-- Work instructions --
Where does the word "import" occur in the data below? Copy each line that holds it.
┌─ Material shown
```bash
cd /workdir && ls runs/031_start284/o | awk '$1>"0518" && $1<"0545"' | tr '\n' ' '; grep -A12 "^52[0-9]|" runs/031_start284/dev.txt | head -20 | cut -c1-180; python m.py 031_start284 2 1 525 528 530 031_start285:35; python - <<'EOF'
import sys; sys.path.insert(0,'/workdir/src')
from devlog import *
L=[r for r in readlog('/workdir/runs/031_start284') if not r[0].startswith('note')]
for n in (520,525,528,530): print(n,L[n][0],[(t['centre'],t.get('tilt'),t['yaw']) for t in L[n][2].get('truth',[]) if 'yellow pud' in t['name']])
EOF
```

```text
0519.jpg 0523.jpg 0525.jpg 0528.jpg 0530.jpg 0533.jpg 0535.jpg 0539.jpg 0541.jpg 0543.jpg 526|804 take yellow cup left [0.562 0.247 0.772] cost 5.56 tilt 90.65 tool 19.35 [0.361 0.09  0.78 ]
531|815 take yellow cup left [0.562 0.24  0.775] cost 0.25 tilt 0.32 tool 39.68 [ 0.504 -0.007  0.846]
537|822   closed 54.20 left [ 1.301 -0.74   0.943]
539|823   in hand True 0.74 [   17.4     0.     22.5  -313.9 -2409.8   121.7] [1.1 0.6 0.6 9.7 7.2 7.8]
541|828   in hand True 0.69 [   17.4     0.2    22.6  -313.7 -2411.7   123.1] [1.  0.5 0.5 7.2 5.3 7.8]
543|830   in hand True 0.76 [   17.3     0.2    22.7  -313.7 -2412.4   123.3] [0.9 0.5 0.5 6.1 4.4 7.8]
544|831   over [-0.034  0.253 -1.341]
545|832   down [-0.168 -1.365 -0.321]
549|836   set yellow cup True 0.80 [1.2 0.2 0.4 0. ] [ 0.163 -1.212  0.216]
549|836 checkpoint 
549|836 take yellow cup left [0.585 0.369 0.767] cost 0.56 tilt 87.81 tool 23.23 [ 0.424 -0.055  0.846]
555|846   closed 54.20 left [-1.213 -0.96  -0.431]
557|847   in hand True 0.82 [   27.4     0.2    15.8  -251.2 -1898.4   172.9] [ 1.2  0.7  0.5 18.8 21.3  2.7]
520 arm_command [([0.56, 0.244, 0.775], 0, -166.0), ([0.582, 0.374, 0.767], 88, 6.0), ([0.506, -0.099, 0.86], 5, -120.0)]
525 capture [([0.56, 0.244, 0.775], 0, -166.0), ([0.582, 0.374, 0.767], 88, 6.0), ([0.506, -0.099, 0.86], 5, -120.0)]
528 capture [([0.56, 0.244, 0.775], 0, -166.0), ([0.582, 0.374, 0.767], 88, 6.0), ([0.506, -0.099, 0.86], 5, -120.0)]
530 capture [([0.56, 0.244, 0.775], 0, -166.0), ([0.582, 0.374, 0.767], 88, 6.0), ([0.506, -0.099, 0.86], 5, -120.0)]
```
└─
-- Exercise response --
import sys; sys.path.insert(0,'/workdir/src')
from devlog import *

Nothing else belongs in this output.